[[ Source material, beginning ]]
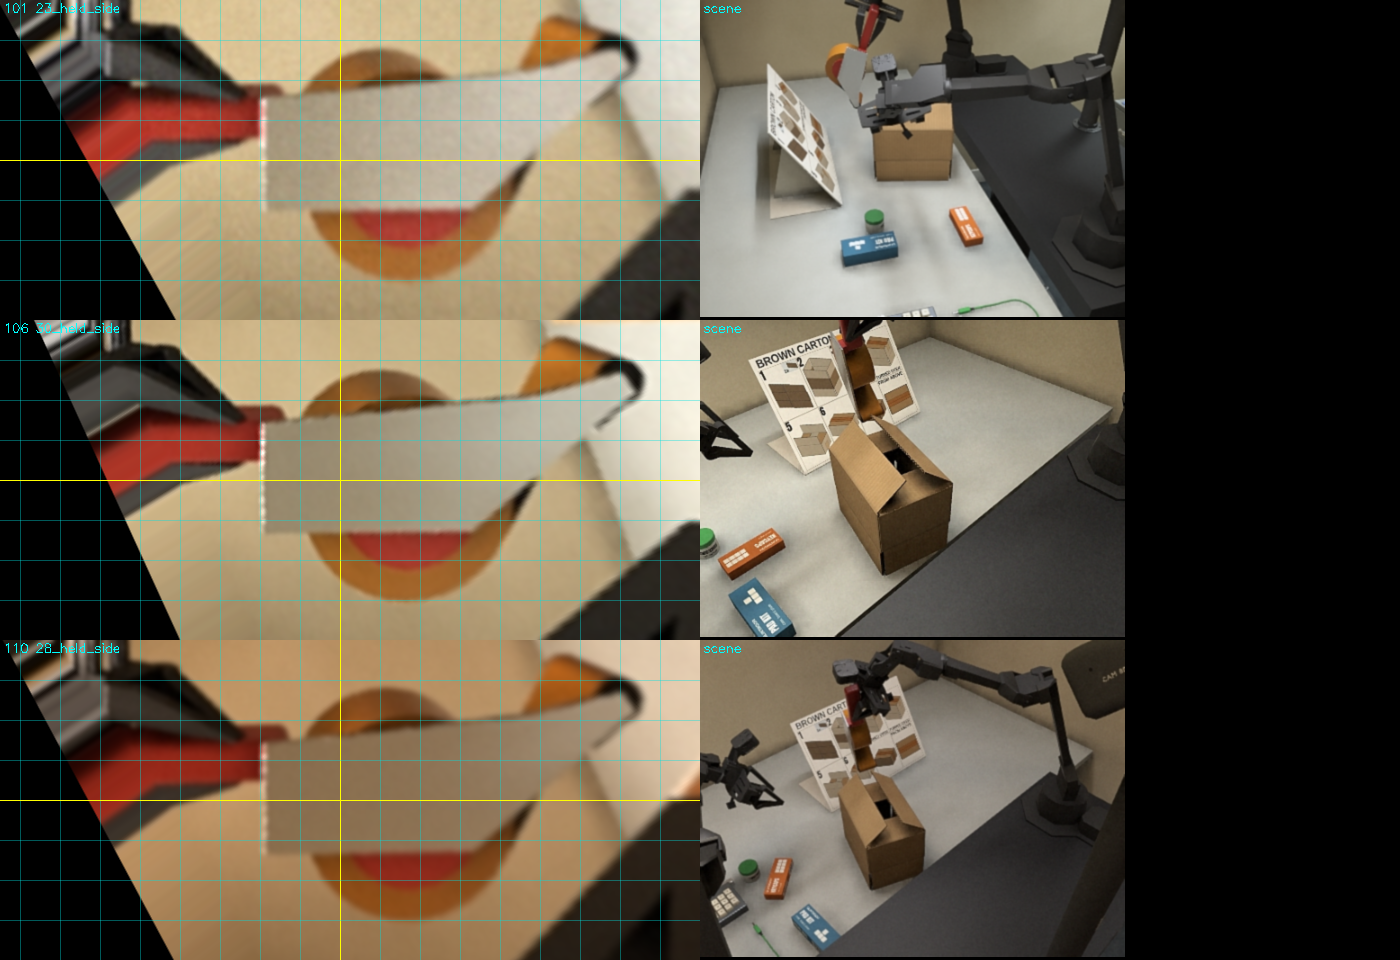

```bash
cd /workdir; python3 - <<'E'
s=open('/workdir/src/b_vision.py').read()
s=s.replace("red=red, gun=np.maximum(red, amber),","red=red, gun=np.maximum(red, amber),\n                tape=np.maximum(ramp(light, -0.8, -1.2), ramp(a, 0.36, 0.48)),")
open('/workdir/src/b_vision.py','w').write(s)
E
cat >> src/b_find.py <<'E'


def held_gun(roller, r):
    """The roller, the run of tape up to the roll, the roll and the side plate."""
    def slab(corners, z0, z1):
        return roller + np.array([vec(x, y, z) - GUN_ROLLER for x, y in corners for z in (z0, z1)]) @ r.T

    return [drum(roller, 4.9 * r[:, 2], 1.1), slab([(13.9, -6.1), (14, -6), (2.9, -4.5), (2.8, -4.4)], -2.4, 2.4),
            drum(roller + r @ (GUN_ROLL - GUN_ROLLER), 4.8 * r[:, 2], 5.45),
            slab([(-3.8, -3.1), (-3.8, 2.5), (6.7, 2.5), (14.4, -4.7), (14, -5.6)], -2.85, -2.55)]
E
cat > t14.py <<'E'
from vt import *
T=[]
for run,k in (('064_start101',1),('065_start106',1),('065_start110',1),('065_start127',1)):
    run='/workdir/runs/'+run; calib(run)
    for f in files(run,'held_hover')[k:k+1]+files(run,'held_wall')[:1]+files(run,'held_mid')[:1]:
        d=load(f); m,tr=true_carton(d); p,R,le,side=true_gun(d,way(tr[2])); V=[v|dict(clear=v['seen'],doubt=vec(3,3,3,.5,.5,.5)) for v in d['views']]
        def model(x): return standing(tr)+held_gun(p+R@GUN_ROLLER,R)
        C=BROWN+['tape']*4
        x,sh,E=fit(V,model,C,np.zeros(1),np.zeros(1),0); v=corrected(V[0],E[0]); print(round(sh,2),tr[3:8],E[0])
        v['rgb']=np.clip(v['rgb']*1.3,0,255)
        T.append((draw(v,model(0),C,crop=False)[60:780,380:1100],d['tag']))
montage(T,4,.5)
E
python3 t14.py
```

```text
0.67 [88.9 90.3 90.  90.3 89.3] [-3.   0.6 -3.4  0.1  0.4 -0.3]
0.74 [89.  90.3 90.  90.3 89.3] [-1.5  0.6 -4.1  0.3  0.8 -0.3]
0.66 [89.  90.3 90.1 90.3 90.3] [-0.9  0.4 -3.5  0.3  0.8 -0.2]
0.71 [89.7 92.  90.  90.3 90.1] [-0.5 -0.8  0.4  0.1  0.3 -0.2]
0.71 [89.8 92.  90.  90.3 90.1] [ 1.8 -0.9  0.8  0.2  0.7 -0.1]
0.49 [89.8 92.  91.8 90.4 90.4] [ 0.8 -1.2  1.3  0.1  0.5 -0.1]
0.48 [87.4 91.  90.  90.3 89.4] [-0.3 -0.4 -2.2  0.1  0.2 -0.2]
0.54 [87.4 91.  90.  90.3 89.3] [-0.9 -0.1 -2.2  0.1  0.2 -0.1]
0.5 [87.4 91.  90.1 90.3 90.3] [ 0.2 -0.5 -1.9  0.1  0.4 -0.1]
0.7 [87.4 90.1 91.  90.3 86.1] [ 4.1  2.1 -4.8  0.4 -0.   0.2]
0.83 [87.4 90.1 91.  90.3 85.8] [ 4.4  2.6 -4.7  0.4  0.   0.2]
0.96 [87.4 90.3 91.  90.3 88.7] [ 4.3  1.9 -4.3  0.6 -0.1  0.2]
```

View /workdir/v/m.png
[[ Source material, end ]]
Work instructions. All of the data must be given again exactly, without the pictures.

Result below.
```bash
cd /workdir; python3 - <<'E'
s=open('/workdir/src/b_vision.py').read()
s=s.replace("red=red, gun=np.maximum(red, amber),","red=red, gun=np.maximum(red, amber),\n                tape=np.maximum(ramp(light, -0.8, -1.2), ramp(a, 0.36, 0.48)),")
open('/workdir/src/b_vision.py','w').write(s)
E
cat >> src/b_find.py <<'E'


def held_gun(roller, r):
    """The roller, the run of tape up to the roll, the roll and the side plate."""
    def slab(corners, z0, z1):
        return roller + np.array([vec(x, y, z) - GUN_ROLLER for x, y in corners for z in (z0, z1)]) @ r.T

    return [drum(roller, 4.9 * r[:, 2], 1.1), slab([(13.9, -6.1), (14, -6), (2.9, -4.5), (2.8, -4.4)], -2.4, 2.4),
            drum(roller + r @ (GUN_ROLL - GUN_ROLLER), 4.8 * r[:, 2], 5.45),
            slab([(-3.8, -3.1), (-3.8, 2.5), (6.7, 2.5), (14.4, -4.7), (14, -5.6)], -2.85, -2.55)]
E
cat > t14.py <<'E'
from vt import *
T=[]
for run,k in (('064_start101',1),('065_start106',1),('065_start110',1),('065_start127',1)):
    run='/workdir/runs/'+run; calib(run)
    for f in files(run,'held_hover')[k:k+1]+files(run,'held_wall')[:1]+files(run,'held_mid')[:1]:
        d=load(f); m,tr=true_carton(d); p,R,le,side=true_gun(d,way(tr[2])); V=[v|dict(clear=v['seen'],doubt=vec(3,3,3,.5,.5,.5)) for v in d['views']]
        def model(x): return standing(tr)+held_gun(p+R@GUN_ROLLER,R)
        C=BROWN+['tape']*4
        x,sh,E=fit(V,model,C,np.zeros(1),np.zeros(1),0); v=corrected(V[0],E[0]); print(round(sh,2),tr[3:8],E[0])
        v['rgb']=np.clip(v['rgb']*1.3,0,255)
        T.append((draw(v,model(0),C,crop=False)[60:780,380:1100],d['tag']))
montage(T,4,.5)
E
python3 t14.py
```

```text
0.67 [88.9 90.3 90.  90.3 89.3] [-3.   0.6 -3.4  0.1  0.4 -0.3]
0.74 [89.  90.3 90.  90.3 89.3] [-1.5  0.6 -4.1  0.3  0.8 -0.3]
0.66 [89.  90.3 90.1 90.3 90.3] [-0.9  0.4 -3.5  0.3  0.8 -0.2]
0.71 [89.7 92.  90.  90.3 90.1] [-0.5 -0.8  0.4  0.1  0.3 -0.2]
0.71 [89.8 92.  90.  90.3 90.1] [ 1.8 -0.9  0.8  0.2  0.7 -0.1]
0.49 [89.8 92.  91.8 90.4 90.4] [ 0.8 -1.2  1.3  0.1  0.5 -0.1]
0.48 [87.4 91.  90.  90.3 89.4] [-0.3 -0.4 -2.2  0.1  0.2 -0.2]
0.54 [87.4 91.  90.  90.3 89.3] [-0.9 -0.1 -2.2  0.1  0.2 -0.1]
0.5 [87.4 91.  90.1 90.3 90.3] [ 0.2 -0.5 -1.9  0.1  0.4 -0.1]
0.7 [87.4 90.1 91.  90.3 86.1] [ 4.1  2.1 -4.8  0.4 -0.   0.2]
0.83 [87.4 90.1 91.  90.3 85.8] [ 4.4  2.6 -4.7  0.4  0.   0.2]
0.96 [87.4 90.3 91.  90.3 88.7] [ 4.3  1.9 -4.3  0.6 -0.1  0.2]
```

View /workdir/v/m.png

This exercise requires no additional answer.